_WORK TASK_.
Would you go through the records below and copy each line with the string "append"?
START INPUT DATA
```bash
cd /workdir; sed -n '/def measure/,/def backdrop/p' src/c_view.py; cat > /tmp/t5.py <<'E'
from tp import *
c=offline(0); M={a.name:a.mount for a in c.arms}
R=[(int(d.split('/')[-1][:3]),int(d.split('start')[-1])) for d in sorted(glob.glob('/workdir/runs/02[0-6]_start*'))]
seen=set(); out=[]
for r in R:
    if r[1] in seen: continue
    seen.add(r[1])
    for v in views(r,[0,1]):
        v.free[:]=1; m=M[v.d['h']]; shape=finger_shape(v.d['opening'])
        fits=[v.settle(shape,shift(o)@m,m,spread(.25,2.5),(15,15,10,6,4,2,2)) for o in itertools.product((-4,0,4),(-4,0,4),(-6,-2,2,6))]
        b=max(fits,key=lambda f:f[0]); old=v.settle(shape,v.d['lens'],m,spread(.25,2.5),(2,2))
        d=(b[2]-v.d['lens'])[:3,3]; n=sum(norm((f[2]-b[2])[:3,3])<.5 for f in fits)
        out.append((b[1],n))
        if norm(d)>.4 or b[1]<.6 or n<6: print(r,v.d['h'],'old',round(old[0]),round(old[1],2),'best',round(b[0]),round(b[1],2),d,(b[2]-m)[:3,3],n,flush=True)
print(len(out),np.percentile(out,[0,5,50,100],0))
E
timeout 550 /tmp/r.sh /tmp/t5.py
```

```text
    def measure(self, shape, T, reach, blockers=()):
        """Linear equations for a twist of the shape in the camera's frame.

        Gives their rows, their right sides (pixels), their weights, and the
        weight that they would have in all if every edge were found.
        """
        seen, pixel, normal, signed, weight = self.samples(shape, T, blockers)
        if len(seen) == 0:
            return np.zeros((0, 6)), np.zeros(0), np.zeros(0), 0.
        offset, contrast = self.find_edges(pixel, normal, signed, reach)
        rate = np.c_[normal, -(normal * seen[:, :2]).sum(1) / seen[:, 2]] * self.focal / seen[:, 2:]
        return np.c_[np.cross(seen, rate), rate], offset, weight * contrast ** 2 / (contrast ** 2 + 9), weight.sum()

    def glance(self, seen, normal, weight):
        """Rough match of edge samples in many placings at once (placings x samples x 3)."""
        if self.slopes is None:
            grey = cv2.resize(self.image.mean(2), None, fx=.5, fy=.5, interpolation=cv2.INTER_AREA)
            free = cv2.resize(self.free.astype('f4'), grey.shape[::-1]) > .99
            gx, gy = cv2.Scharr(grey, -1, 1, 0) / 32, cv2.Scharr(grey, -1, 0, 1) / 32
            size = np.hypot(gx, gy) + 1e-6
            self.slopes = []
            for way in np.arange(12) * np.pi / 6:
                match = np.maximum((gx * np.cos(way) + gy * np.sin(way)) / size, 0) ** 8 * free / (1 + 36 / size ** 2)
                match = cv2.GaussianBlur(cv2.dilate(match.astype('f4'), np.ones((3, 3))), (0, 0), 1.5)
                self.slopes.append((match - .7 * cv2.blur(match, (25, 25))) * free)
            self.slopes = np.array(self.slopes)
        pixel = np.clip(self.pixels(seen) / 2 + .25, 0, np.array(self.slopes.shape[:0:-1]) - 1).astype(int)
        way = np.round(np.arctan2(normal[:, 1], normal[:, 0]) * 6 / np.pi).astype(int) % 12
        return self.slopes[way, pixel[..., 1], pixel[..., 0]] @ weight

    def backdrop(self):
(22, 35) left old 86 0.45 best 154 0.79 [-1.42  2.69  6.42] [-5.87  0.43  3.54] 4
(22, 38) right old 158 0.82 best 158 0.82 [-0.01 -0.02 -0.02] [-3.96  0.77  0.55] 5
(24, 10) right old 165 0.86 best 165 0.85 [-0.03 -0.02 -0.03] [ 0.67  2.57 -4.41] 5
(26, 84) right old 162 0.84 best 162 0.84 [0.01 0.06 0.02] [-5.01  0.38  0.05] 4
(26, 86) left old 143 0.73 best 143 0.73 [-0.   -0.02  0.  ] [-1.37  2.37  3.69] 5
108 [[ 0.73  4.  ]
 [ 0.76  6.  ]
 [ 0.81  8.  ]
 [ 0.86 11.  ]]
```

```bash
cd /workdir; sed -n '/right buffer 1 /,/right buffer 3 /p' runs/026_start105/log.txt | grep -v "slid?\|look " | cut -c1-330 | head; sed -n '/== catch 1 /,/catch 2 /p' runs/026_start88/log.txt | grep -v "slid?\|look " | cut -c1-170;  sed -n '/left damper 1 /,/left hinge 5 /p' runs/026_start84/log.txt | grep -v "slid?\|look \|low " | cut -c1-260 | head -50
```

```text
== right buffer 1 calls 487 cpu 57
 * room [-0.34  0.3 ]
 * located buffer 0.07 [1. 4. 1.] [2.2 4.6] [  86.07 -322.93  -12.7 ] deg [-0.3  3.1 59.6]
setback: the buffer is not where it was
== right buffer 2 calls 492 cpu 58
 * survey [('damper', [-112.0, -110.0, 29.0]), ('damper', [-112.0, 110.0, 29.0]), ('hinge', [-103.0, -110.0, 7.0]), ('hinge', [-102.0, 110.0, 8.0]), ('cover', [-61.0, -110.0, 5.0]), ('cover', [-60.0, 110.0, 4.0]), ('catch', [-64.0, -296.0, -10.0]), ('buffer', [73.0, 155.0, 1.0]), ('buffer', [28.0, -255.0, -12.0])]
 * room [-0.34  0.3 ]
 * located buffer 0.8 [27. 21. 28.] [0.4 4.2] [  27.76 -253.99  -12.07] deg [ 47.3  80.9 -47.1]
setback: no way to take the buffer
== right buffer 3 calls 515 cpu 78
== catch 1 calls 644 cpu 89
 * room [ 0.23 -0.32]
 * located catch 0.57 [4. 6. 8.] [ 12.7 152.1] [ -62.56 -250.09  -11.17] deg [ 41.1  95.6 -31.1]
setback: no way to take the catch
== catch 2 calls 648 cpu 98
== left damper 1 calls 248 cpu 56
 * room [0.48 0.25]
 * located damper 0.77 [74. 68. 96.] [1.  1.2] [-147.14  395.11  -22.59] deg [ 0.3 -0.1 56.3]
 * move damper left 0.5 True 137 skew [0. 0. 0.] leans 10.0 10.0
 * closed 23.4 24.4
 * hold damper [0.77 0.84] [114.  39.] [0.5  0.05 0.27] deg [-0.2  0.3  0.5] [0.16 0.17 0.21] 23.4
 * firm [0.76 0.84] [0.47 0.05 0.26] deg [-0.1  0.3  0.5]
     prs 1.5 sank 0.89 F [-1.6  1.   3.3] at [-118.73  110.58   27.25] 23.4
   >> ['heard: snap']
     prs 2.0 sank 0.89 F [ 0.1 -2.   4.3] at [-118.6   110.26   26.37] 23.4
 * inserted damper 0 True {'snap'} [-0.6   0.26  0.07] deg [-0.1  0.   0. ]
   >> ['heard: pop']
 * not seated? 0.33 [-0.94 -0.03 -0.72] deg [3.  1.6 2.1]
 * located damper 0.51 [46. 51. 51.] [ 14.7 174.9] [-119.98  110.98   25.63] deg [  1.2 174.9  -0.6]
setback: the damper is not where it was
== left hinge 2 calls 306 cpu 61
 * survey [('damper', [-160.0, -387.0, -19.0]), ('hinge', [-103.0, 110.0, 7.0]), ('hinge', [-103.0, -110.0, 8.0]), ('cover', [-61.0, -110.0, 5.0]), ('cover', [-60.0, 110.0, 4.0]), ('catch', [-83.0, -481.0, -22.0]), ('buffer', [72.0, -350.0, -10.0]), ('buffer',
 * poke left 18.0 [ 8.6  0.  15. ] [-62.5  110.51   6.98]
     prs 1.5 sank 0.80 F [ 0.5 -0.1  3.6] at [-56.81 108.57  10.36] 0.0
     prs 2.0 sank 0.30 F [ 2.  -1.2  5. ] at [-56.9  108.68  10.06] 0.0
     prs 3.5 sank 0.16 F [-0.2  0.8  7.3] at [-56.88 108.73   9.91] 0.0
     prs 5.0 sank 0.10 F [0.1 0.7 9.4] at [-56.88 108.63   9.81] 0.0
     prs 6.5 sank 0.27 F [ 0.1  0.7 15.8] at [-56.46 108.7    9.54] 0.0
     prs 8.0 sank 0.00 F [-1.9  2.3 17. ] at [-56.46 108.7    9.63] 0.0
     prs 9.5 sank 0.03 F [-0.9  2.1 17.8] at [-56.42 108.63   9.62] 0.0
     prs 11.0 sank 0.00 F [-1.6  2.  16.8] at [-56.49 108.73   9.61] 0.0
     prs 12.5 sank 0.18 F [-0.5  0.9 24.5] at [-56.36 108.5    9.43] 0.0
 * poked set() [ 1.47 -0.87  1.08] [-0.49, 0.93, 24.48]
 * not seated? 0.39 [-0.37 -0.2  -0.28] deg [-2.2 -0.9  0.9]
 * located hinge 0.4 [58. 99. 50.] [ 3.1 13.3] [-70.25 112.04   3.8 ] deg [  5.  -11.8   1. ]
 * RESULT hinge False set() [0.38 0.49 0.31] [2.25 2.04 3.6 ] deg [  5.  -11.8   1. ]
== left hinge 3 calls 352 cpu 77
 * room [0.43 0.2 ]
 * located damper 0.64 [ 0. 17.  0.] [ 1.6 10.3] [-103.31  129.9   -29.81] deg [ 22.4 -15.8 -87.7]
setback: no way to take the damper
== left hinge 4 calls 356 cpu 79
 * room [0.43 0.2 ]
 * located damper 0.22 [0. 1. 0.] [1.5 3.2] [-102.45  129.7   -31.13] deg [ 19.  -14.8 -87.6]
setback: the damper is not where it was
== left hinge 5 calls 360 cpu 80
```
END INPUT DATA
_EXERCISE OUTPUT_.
        out.append((b[1],n))
                self.slopes.append((match - .7 * cv2.blur(match, (25, 25))) * free)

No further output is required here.